In an effort to boost revenue, companies try to offer tailored products to meet the needs of many market segments. However, it is expensive for a company to design, manufacture, and support a large set of different products (Otto and Wood 2001). Product family design is developed to conciliate the conflict. A product family is a group of similar product variants that share one or more common components (Harlou 2006; Meyer and Lehnerd 1997). The common components form a product family platform (Erens and Verhulst 1997; Kristjansson et al. 2004). Product family design offers a cost-effective solution for providing a variety of products to meet the needs of diverse markets (Meyer and Utterback 1993; Simpson et al. 2006).

At the beginning of product family design, designers must decide what can be shared among a set of product variants aiming for different market segments. Optimal design formulations have been developed to balance commonality, cost and technical performance loss across a product family (Fellini et al. 2004; Liu et al. 2011; Nelson et al. 2000). Designers use these methods to derive one optimal component sharing solution for industrial product (e.g., automobile and airplane) development. However, these optimization methods may not be able to apply in consumer product design because a consumer product often has many other metrics for its performance, and some metrics (e.g., visual appeal and ergonomics) cannot be formulized. In this scenario, designers could exhaustively enumerate the sharing possibilities and build a chart to qualitatively evaluate these component sharing options (Otto and Wood 2001), but the exhaustive enumeration is only suitable for the family with a small number of sharing components.

In this paper, we introduce a method for designers to identify multiple component sharing options that lie along a Pareto front of maximum commonality and strategic modularity. The component sharing alternatives on the Pareto front can be evaluated, compared, and further modified. To our knowledge, the application of Pareto front in this manner is a new contribution to product family platform selection. Our method helps designers address the uncertainty in the design process by providing multiple component sharing options. Designers can utilize area-specific expertise in the following decision-making process. Moreover, our method is broadly applicable since the method is compatible with any commonality indices and component clustering methods. Designers also could substitute other metrics (e.g., technical performance, cost, complexity, and adaptability) for the strategic modularity used in this paper to derive one or more customized Pareto fronts.

The rest of this paper is organized as follows. We begin with a short review of background and related work of product family design in Sect. 2. The methodology to generate a Pareto front of maximum commonality and strategic modularity for platform selection is presented in Sect. 3. In Sect. 4, we demonstrate our method through a case study of an impact driver and electric drill product family platform selection in which we highlight three-component sharing options along the Pareto front of maximum commonality and strategic modularity. We conclude with the contribution of this work and future research directions.

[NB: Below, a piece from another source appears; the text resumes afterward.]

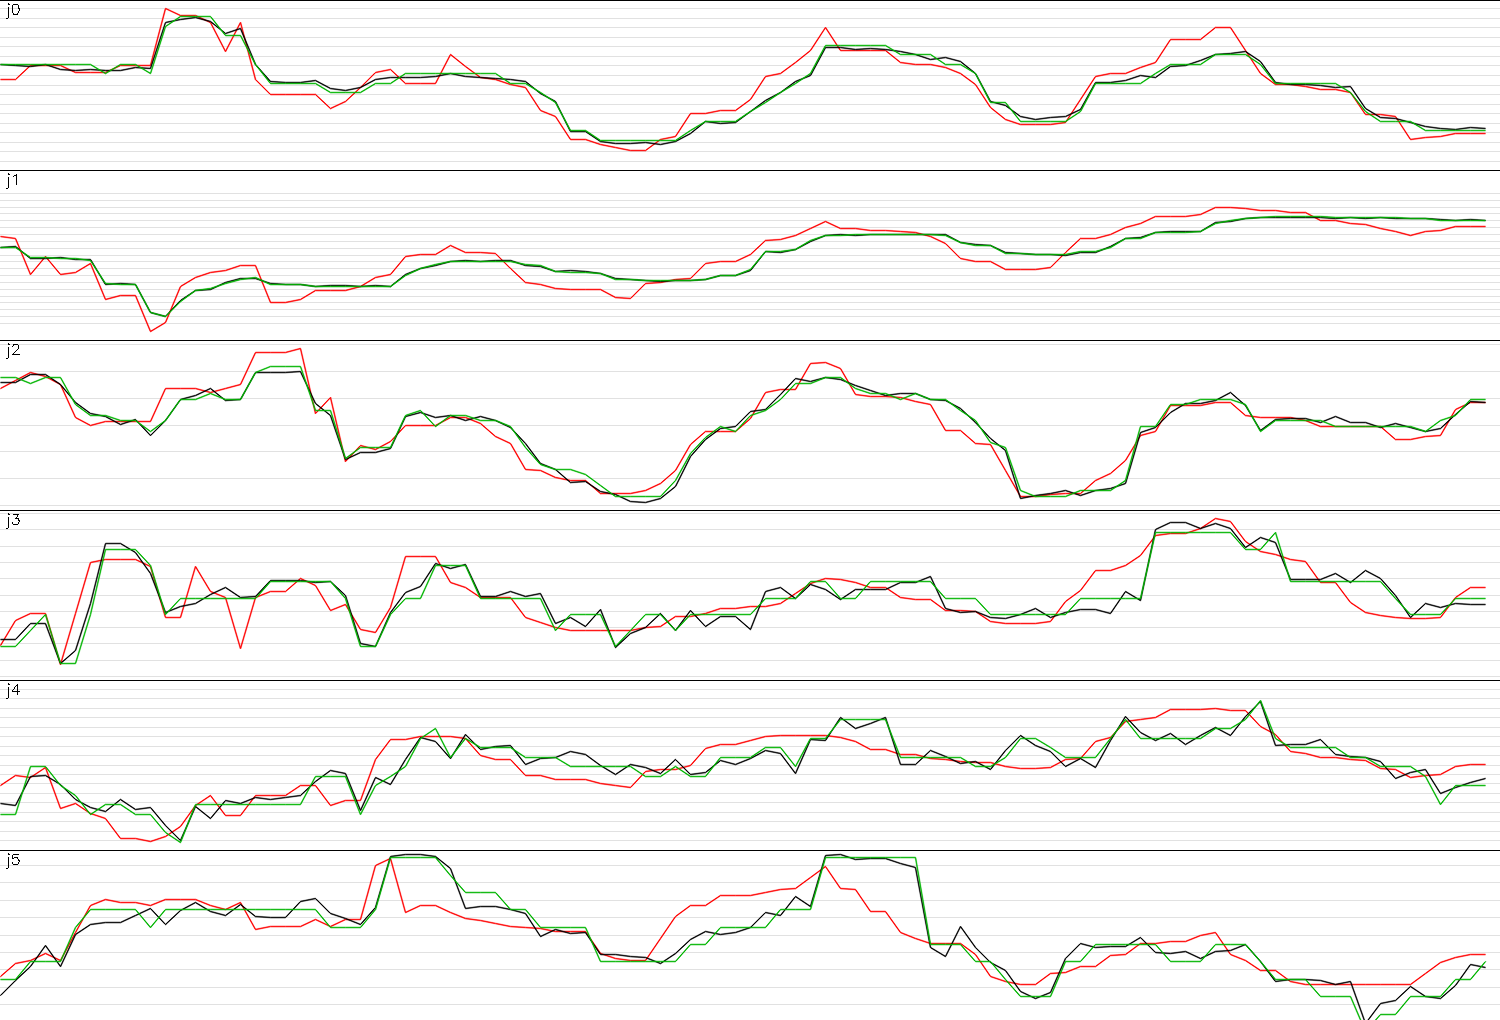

2 Background and related work

A group of product variants that shares common components to satisfy a variety of market niches is a product family (Harlou 2006). A product platform is a group of common components that are shared by multiple products or generations of products (Kristjansson et al. 2004). Using a product platform of common components, multiple product variants can be efficiently developed (Meyer and Lehnerd 1997). Research has shown product family design to be a cost-effective option for providing variety in products, allowing designers to meet the needs of multiple market segments (Meyer and Utterback 1993; Simpson et al. 2006).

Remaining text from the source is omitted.